Die Sensitivität der Betroffenen spricht für ihre ausgeprägte Fähigkeit, Ungereimtheiten und Widersprüchlichkeiten wahrzunehmen, noch bevor sie in worte gefasst werden können.
Darüber hinaus zeigen sich gerade diese Menschen oft als kreative Persönlichkeiten, die stärker ihre Individualität ausleben, als ein angepasstes, normatives Leben zu führen.
WIE KÖNNEN DIE ANGEHÖRIGEN AUF DIESES ZUSTANDSBILD REAGIEREN
Für die Angehörigen ist es meist sehr verunsichernd, wenn sie von den Selbstverletzungen und den damit verbundenen Folgeproblemen erfahren.
Dies kann, wie bereits erwähnt, vielfältige Reaktionen auslösen.
Manche reagieren mit Schuldgefühlen und Hilflosigkeit, andere mit Enttäuschung und Ärger. Über einen längeren Zeitraum ist auch ein Wechsel von Reaktionen möglich, manche reagieren zunächst mit Fürsorge oder Überbehütung und ziehen sich dann später von den Betroffenen zurück.
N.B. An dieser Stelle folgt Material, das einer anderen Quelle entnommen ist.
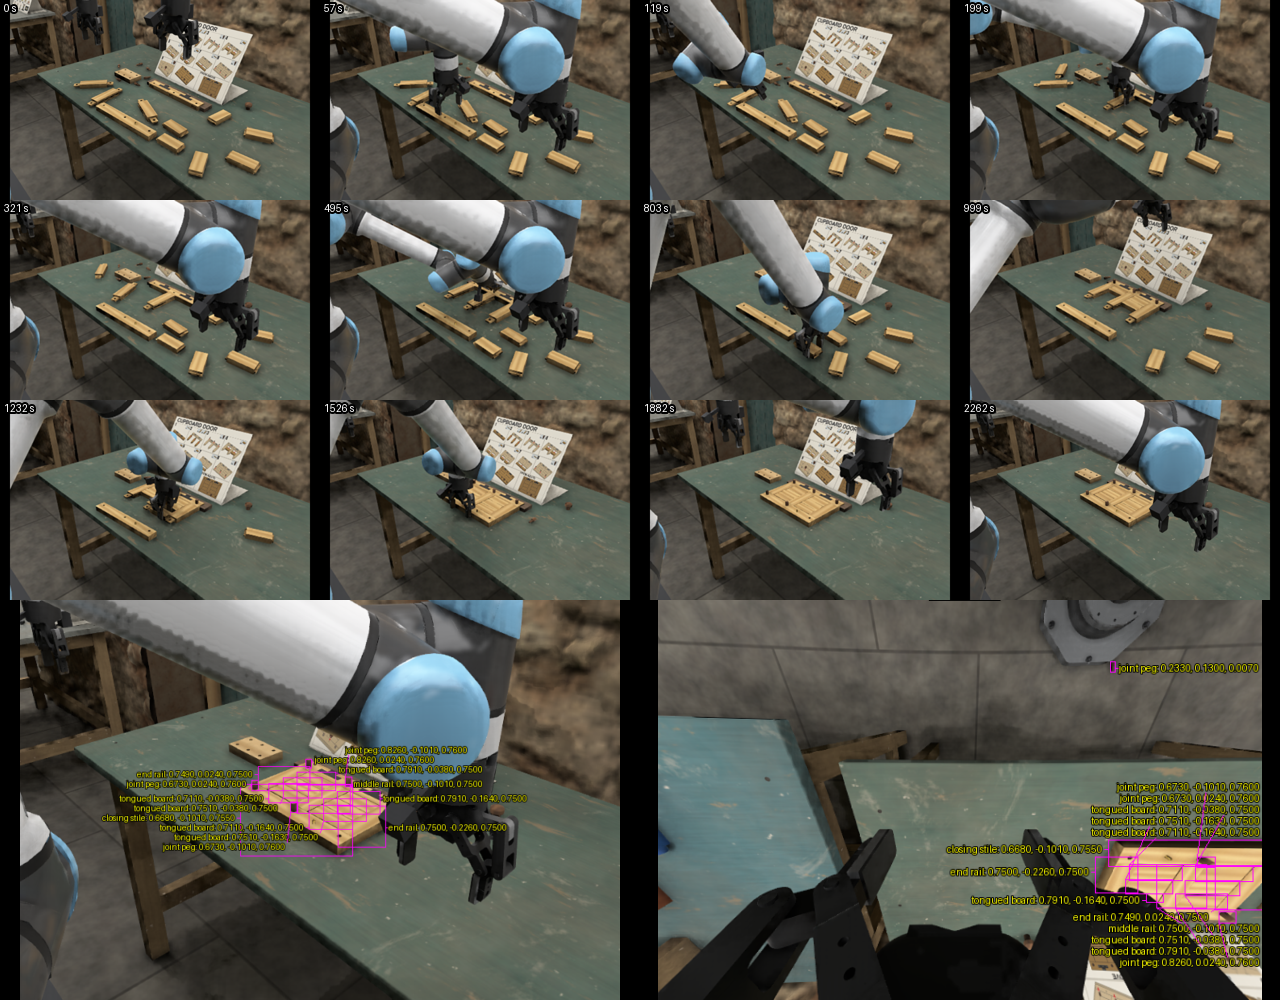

Unabhängig davon können durch stützende Familien- und Einzel gespräche die Schwierigkeiten aufgefangen, und bearbeitet werden. Es ist immer das Ziel, ein besseres Verständnis statt gegenseitige Vorwürfe für alle beteiligten zu erreichen.
Meist handelt es sich aber um Familien, in denen es nicht üblich ist, über seelische und familiäre Probleme zu sprechen. Mit derartigen Schwierigkeiten wird umgegangen,als ob sie nicht vorhanden wären insbesondere bei der Vermutung, daß die Probleme und die Selbstschädigung der Betroffenen Ausdruck eines familiären Konflikts sein könnten.
Ganz schwierig wird es, wenn der Vorwurf eines Mißbrauchs im Raum steht, der vielleicht schon einmal oder auch gar nie ausgesprochen wurde.
Hier stellt sich die Frage, ob es Sinn macht, daß die übrigen Familienmitglieder die Heimlichkeit oder Verleugnung mittragen? Kann es zur Behandlung beitragen, wenn die Familienmitglieder das "Nicht- hinschauen- dürfen" ebenso aushalten wie die Betroffenen?
Wie schon angedeutet sprechen auch die Betroffenen wegen ihrer eigenen Schuldgefühle und der Angst, von den Familienmitgliedern bestraft zu werden, meist nur andeutungsweise über einen Mißbrauch.
Sie brauchen sehr viel Mut und Unterstützung von anderen, um das " dunkle" ans Tageslicht zu bringen.
Im alltäglichen Miteinander wird es schwierig, wenn die Betroffenen in Situationen, in denen sie sich zurückgesetzt, verletzt, ungerecht behandelt oder verlassen fühlen, mit erneuten Selbstverletzungen reagieren.
Das kann die Umgebung enorm unter Druck setzen, weil es Schuldgefühle auslöst und die Angehörigen/Partner/Freunde- Angst vor einer weiteren Selbstverletzung oder vor einem Selbstmord haben.
Unabhängig davon, ob die Angehörigen mit Rücksicht oder Vorwürfen reagieren, meist werden dadurch die Konflikte nicht gelöst und das Verhalten nicht verändert.
Deshalb ist es immer sinnvoll, die Enttäuschung und Wut , sowie die Hilflosigkeit anzusprechen.
Auch die Betroffenen können dadaurch die Reaktionen ihrer Umgebung leichter verstehen.
Im Zweifelsfall sollte man sich therapeutische Unterstützung oder Rat in einer Selbsthilfegruppe holen.
Schon allein die Tatsache, mit diesem Problem nicht allein dazustehen, wird gelegentlich als entlastend erlebt.